The Side Effects — All of Them, Honestly
No sugarcoating here. These drugs have real side effects, and some of them are things most prescribers do not bring up in the brief appointment where they hand you the prescription. Here is the full picture:
VERY COMMON (50–60% OF USERS)
- Nausea — especially when starting or increasing dose
- Diarrhea
- Constipation
- Vomiting
- Burping / belching
- Stomach cramping
- Bloating and gas
- Fatigue
- Headache
- Heartburn / acid reflux
SERIOUS SIDE EFFECTS
- Gastroparesis — stomach stops emptying properly
- Bad breath from slow gastric emptying
- Pancreatitis — inflammation of the pancreas
- Bowel obstruction in rare cases
- Thyroid tumors (seen in animals; monitoring advised)
- Severe dehydration from vomiting or diarrhea
- Aspiration risk under anesthesia — crucial to tell your surgeon
- Vision changes (rare — called NAION)
- Allergic reactions at injection site
LONG-TERM CONCERNS
- Muscle loss — up to 40% of weight lost can be lean muscle
- Bone density loss — especially in older adults and teens
- Hair loss (telogen effluvium from rapid weight loss)
- Nutritional deficiencies from eating less
- Weight regain if you stop the drug
- Unknown effects of decade-long use
- Menstrual irregularities in some women
- Potential psychiatric effects (see below)
Let’s Talk About the Gastroparesis and Bad Breath Issue
This is one of the most common quality-of-life complaints that patients don’t expect. GLP-1 drugs slow down how fast your stomach empties food into your intestines — this is called gastroparesis, or delayed gastric emptying.
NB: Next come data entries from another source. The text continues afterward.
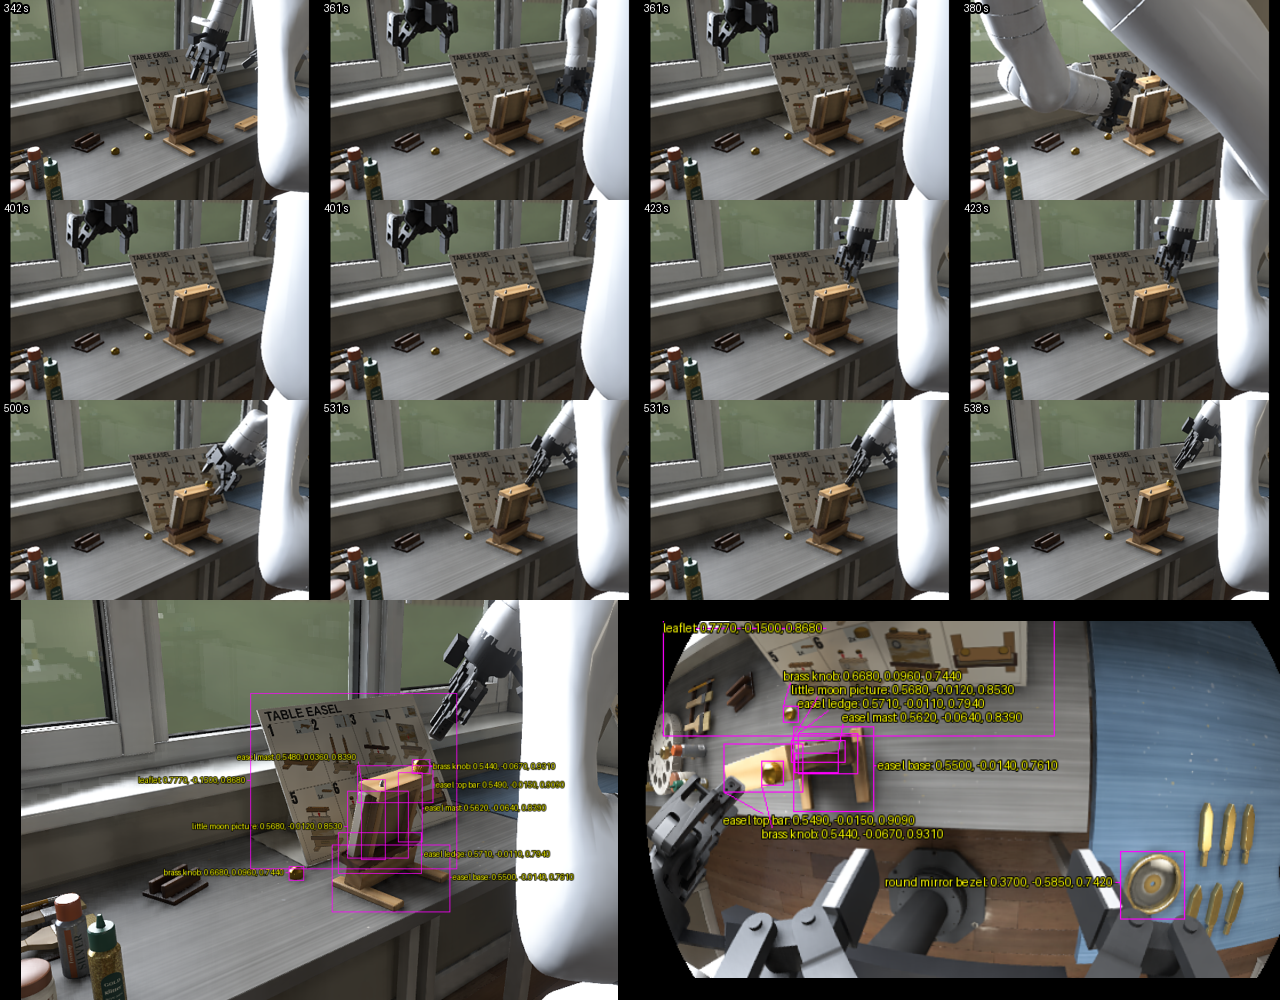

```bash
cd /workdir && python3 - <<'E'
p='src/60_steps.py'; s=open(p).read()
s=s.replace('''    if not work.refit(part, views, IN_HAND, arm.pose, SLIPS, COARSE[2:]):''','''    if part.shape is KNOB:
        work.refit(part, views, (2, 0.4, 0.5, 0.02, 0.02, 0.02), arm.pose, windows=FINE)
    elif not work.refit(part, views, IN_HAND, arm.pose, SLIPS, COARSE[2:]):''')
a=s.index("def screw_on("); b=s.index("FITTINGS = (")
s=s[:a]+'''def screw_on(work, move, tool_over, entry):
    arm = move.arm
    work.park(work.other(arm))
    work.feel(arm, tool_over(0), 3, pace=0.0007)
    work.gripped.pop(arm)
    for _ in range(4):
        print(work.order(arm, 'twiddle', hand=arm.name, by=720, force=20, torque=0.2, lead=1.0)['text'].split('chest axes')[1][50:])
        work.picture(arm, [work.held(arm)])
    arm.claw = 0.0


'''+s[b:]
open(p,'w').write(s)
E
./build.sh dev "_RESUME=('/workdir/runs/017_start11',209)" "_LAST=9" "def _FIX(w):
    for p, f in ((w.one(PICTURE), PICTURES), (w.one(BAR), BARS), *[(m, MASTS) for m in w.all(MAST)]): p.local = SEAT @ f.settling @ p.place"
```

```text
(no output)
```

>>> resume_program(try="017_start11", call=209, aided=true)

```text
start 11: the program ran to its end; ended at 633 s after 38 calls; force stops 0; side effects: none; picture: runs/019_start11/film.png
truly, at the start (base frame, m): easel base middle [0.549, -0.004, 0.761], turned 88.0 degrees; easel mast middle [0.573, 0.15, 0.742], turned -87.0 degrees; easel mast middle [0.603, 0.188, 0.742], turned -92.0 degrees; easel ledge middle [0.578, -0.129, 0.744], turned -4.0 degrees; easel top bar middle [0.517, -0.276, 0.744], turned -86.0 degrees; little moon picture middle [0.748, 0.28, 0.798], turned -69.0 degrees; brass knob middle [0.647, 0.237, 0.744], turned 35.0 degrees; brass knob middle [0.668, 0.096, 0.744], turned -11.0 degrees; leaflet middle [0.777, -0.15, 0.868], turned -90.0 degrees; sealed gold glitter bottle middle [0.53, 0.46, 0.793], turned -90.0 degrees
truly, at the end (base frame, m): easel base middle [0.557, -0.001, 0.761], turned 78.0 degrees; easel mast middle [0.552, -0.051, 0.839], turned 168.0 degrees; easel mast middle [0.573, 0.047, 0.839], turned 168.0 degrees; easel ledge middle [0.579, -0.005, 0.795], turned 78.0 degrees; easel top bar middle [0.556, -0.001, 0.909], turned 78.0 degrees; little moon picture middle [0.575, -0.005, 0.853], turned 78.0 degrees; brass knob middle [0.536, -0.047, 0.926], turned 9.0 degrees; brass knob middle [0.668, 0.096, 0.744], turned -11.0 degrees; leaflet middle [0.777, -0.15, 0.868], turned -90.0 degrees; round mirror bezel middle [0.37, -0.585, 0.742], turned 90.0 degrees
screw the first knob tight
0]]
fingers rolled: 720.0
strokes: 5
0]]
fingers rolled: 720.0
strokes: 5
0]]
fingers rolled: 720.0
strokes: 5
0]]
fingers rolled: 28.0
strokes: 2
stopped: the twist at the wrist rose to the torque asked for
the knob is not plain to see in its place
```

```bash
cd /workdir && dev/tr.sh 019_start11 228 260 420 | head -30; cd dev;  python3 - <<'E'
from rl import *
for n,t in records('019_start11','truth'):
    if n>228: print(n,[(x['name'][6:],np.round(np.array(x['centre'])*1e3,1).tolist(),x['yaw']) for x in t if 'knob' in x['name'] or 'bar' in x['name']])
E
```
When food sits in your stomach longer than it should, it ferments, produces gas, and causes that distinctive sulfur-like bad breath that many Ozempic users report.
It can also cause loud, embarrassing burping, a constant feeling of fullness even hours after eating a small meal, and in some people, it progresses to true gastroparesis — a serious condition where the stomach essentially stops moving food through normally. This is rare but documented, and anyone with nausea and vomiting that is getting worse rather than better needs medical attention.
The Muscle Loss Problem — This Is More Serious Than You Think
Here is something that should be in every conversation about these drugs but usually is not: when you lose weight on GLP-1 drugs, a significant portion of what you lose is muscle, not just fat. Studies show that 15–40% of weight lost on these medications comes from lean muscle mass. For a person who loses 50 pounds, that could mean losing 10–20 pounds of actual muscle.
Muscle is not just cosmetic. It is your metabolic engine, your long-term strength, your protection against falls and fractures as you age, and a major driver of insulin sensitivity. Losing muscle while taking a metabolic medication is a significant problem that requires an active counter-strategy: resistance training (weight lifting) and adequate daily protein intake — at least 1.2 grams of protein per kilogram of body weight.
If you are on a GLP-1 drug and not doing any resistance exercise or paying attention to protein, you may be winning the weight war but quietly losing the muscle war.
💜 A Special Note for Teenage Girls — and Their Parents
Wegovy is FDA approved for adolescents 12 and older with obesity. But teenagers are not small adults. Their bodies and brains are still developing, and the risks of GLP-1 drugs look different — and in some ways more serious — in this age group.
What teenage girls specifically need to know:
- Bone density: Adolescence is the single most critical window for building peak bone density. Rapid weight loss and reduced caloric intake during this window can permanently reduce lifetime bone strength, increasing fracture risk now and osteoporosis risk in adulthood.
- Muscle development: Teens are still building their foundational muscle mass. Losing lean mass during this period can affect long-term strength and metabolism in ways that are not easily reversed.
- Brain development: The adolescent brain is still forming. GLP-1 drugs act on dopamine reward circuits — the same circuits that are being calibrated during adolescence. The long-term effects of this on the developing teenage brain are simply unknown.
- Eating disorder risk: Teens — especially girls — already face enormous social pressure around food, body image, and weight. A powerful appetite suppressant in this environment can trigger or accelerate disordered eating, even if that was never the intention.
- Menstrual changes: Many girls report irregular periods on GLP-1 drugs. Significant weight loss also affects reproductive hormones.
- Mood changes: Emotional flatness, reduced joy, and anhedonia are reported in some users. In a teenager already navigating the emotional challenges of adolescence, these effects can be significant and should not be dismissed.
Bottom line for parents: If your daughter is being prescribed Wegovy or any GLP-1 medication, she should be seen by a psychiatrist — not just an endocrinologist or pediatrician — before starting and regularly throughout treatment. Dr. Mark G. Agresti at Mark G. Agresti MD LLC in Palm Beach offers exactly this kind of monitoring.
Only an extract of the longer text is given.